On April 10, Lipscomb University was among three universities from across the nation whose representatives were invited to the nation’s capital to discuss these innovative competency-based learning models and to explore new ways of using federal student aid to increase access to these models.

While in Washington, D.C., Long met with government officials at the White House to discuss competency-based education models, the outcomes of these programs for students and specific issues in current federal law and regulations. She also spoke at a congressional briefing on competency-based education models, and encouraged Congress to change federal aid regulations to help fund federally authorized “experimental sites” that offer this innovative educational approach.

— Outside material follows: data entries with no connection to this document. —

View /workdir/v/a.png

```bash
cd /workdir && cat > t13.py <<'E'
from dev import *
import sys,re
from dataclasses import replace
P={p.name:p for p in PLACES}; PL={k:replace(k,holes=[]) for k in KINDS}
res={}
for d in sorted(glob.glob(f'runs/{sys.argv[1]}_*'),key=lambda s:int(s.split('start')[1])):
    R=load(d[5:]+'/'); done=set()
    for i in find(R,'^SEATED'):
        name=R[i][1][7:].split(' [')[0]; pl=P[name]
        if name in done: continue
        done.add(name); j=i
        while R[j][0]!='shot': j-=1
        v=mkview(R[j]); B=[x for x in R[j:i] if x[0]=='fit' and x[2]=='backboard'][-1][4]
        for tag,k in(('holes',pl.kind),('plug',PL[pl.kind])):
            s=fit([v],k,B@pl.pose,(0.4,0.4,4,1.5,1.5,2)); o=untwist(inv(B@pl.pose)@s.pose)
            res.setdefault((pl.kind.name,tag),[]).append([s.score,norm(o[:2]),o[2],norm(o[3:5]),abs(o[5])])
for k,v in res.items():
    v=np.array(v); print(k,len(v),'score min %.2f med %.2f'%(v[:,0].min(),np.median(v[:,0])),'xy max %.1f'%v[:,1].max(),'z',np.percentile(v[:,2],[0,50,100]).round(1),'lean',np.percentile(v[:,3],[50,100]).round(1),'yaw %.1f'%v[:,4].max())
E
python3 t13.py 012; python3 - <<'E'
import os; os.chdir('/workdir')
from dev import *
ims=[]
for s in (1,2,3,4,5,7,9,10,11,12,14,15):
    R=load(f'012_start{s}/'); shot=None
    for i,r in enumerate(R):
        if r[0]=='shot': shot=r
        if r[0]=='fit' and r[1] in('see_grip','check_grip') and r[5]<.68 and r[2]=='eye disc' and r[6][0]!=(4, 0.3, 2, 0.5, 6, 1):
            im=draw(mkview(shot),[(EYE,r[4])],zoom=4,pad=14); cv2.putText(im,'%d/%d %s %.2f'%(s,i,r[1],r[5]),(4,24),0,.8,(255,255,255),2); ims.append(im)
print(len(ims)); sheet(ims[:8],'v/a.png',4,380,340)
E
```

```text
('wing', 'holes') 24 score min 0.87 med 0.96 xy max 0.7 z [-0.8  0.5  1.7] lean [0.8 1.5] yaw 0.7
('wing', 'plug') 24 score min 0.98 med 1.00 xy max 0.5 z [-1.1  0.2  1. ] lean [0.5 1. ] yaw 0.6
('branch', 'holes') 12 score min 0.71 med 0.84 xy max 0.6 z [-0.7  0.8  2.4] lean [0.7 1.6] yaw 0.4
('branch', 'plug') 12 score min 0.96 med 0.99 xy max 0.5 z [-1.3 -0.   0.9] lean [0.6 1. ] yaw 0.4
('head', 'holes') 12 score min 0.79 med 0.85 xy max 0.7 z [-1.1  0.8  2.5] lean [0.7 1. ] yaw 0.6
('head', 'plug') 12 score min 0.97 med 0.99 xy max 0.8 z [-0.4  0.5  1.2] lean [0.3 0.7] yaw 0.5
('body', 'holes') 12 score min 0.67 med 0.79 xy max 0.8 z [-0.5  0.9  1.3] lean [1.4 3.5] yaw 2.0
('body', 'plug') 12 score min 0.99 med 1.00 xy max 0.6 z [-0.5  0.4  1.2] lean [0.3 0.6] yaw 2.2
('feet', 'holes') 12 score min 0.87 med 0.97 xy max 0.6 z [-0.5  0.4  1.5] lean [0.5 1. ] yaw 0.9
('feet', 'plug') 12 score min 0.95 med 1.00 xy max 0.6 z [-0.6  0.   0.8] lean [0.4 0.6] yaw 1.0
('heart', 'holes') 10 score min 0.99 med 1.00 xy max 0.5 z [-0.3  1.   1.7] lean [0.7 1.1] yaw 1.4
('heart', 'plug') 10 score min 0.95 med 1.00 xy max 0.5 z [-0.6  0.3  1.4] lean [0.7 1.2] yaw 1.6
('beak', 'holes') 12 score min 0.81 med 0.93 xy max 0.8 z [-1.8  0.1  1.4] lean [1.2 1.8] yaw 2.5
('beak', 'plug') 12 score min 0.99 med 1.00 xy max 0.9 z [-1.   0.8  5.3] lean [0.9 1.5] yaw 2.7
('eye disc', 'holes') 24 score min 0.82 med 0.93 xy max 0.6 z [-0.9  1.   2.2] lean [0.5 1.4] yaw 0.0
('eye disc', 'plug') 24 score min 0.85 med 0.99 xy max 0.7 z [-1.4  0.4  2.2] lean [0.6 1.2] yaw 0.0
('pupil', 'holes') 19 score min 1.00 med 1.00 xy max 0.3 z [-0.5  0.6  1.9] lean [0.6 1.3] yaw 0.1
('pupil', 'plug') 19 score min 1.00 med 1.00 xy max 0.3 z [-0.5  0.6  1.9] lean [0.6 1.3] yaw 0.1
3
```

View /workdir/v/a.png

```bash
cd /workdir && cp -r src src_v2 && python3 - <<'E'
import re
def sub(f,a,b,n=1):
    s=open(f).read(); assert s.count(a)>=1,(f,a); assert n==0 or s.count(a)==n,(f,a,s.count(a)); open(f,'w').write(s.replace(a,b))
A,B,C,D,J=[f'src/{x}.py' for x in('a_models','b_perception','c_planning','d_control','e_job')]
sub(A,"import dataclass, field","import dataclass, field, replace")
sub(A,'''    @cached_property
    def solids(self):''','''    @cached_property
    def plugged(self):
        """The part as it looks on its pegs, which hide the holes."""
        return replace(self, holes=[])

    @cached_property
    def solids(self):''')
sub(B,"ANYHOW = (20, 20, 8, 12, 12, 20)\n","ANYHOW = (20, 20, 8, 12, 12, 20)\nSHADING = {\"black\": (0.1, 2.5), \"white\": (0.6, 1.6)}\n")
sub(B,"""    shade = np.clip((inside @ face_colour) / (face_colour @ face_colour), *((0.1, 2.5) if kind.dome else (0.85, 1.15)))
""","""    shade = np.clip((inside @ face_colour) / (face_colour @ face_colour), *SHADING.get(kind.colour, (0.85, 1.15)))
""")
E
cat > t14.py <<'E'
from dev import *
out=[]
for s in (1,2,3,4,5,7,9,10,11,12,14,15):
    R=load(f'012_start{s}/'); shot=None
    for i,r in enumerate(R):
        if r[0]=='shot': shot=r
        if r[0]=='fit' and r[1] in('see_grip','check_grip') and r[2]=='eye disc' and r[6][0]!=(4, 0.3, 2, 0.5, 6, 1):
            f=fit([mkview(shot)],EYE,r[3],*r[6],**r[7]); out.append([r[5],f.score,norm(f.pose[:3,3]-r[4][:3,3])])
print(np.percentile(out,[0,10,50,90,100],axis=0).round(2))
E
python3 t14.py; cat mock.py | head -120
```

“Larger public institutions, primarily state systems, have typically been tapped to tout their higher education innovations and to push for policy changes,” said Long. “So it is significant that Lipscomb has become part of this conversation on a national level. The competency-based approach to higher education is allowing all institutions, regardless of whether public or private, for-profit or non-profit, 2,500 students or 25,000 students, to develop students who can demonstrate their learning and be workforce ready from the point of graduation.”

Lipscomb is the only university in the nation to utilize a behavioral-based competency and assessment model that's in use by a wide-range of industries. It is widely used by human resources departments in major corporations across the country. Students entering the program will begin the process with an assessment on a battery of competencies.

Each competency area carries its own badges and levels with badges being earned as each higher-level of competency is met. Leveled e-credential badges are awarded for corresponding competency mastery. Then, a career and competency coach creates a customized development plan for the individual. Individuals then work to develop his targeted competencies through a self-paced, coach-encouraged plan.

The new undergraduate degree program allows students with competency deficiencies to enroll in development modules to help them reach their career goals while working to complete their undergraduate degree, with concentrations in aging, business, psychology or restorative criminal justice. The program focuses on six leadership competencies including relationship building, problem solving and decision making, organizing and planning, influence, communicativeness and drive.

Lipscomb University was one of a small group of universities across the country to formally respond to a recent call for ideas from the U.S. Department of Education about how federally authorized “experimental sites” could help them responsibly explore new ways of using federal student aid to pay for innovative competency-based learning models.

The institutions submitted a joint response outlining experiments that would explore new or alternative federal definitions of student “attendance,” separate federal financial aid eligibility from time-based measures and test hybrid programs that mix competency-based learning and traditional instruction.

This group of colleges and universities responded to the U.S. Department of Education’s call earlier this year for options for waiving federal student aid policies governing grants and loans that inhibit alternative learning models with potential to better meet the needs of some students. The department will use responses to its request to determine how to frame a formal request for proposals that could come later this year.